During her set at Glastonbury Festival in the UK over the weekend, Rina Sawayama made comments likely directed at Matty Healy, the frontman of Sawayama’s Dirty Hit labelmates The 1975. Healy was also a director at the company until April, when his role was terminated.
“I wrote this next song because I was sick and tired of these microaggressions,” Sawayama told the crowd while introducing her song ‘STFU’. “So tonight, this goes out to a white man who watches Ghetto Gaggers and mocks Asian people on a podcast. He also owns my masters. I’ve had enough.”
Rina Sawayama: “I’ve Had Enough”
In February, Healy appeared on the podcast The Adam Friedland Show. During his appearance, he made reference to watching the racially-charged pornography series Sawayama mentioned above, which critics argue degrades Black women. At one point, Healy mentioned watching a scene in which a woman was “brutalised”.

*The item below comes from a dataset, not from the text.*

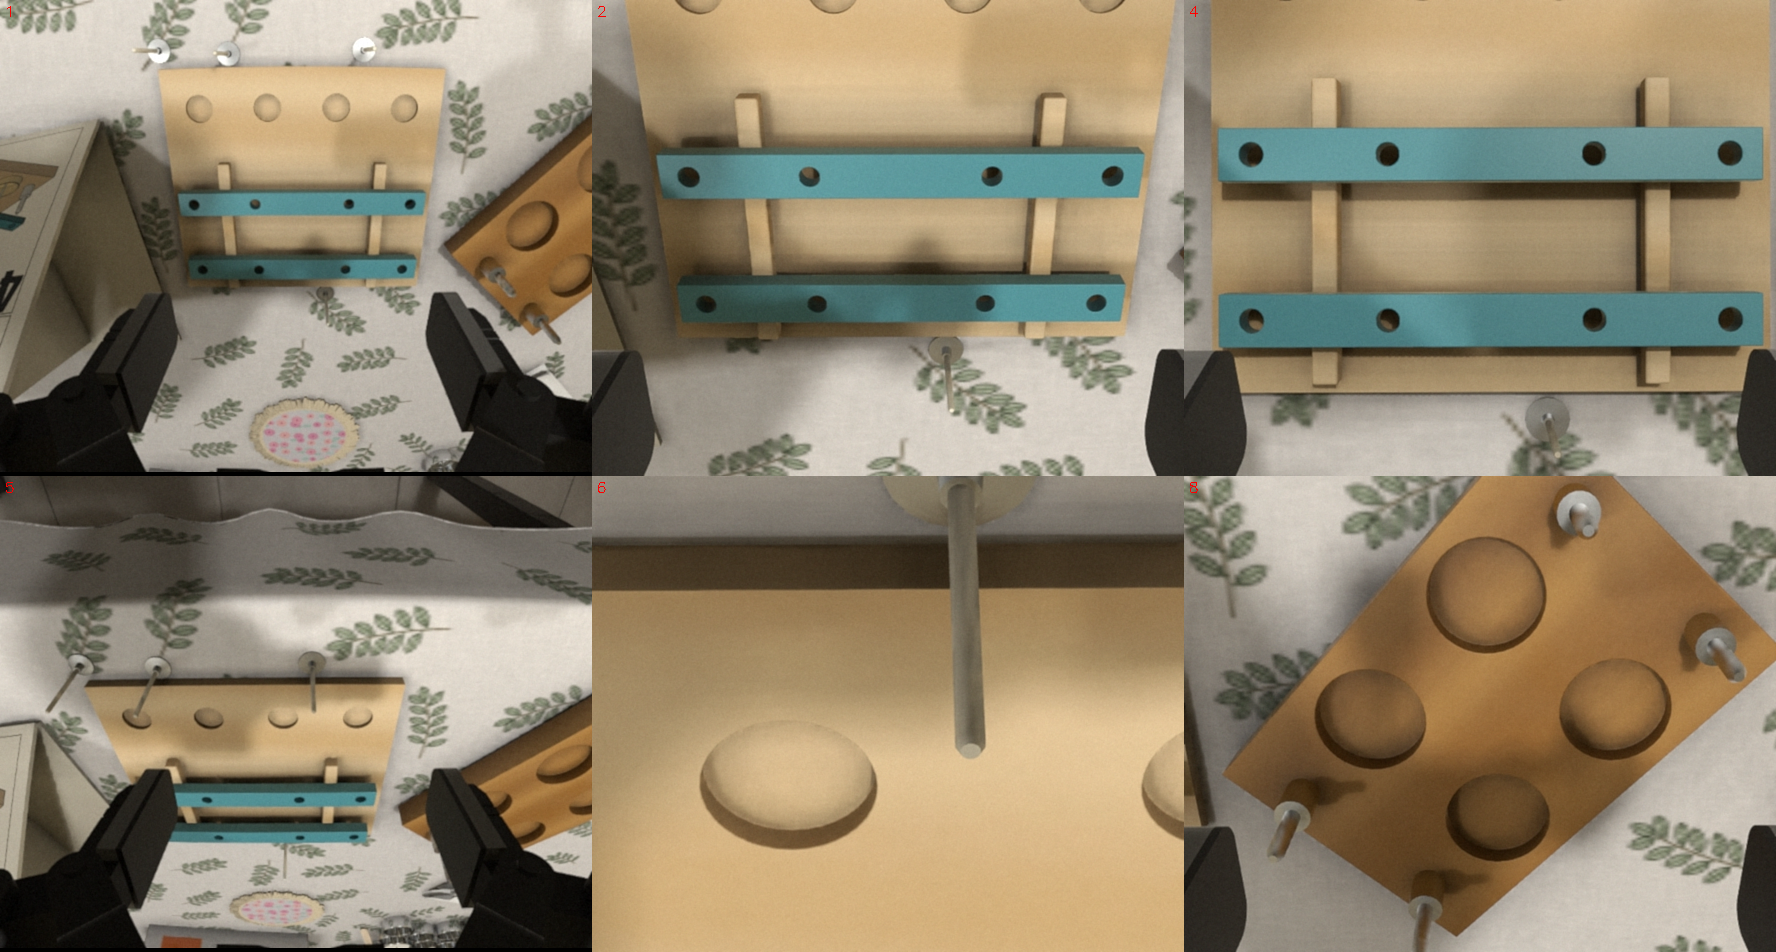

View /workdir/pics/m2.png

Elsewhere on the appearance, hosts Adam Friedland and Nick Mullen mocked what they believed to be rapper Ice Spice‘s racial heritage, performing Hawaiian, Inuit and Chinese accents while Healy laughed along. Healy was criticised for his appearance on the podcast. He later made an apology of sorts during a show in New Zealand “I just feel a bit bad, and I’m kind of a bit sorry if I’ve offended you. Ice Spice, I’m sorry,” Healy told the crowd.
Last month, Healy said his comments didn’t “actually matter” in a profile in The New Yorker by Jia Tolentino. “Nobody is sitting there at night slumped at their computer, and their boyfriend comes over and goes, ‘What’s wrong, darling?’ and they go, ‘It’s just this thing with Matty Healy.’ That doesn’t happen.”
When Tolentino counters that that kind of thing might actually happen, Healy shrugs it off. “If it does,” he said, “you’re either deluded or you are, sorry, a liar. You’re either lying that you are hurt, or you’re a bit mental for being hurt. It’s just people going, ‘Oh, there’s a bad thing over there, let me get as close to it as possible so you can see how good I am.’ And I kind of want them to do that, because they’re demonstrating something so base level.”
Sawayama’s comments about Healy “owning” her master recordings likely relate to his previous position as director at Dirty Hit. Sawayama is signed to the British label, as are The 1975. In April, records showed Healy was no longer a director at the company.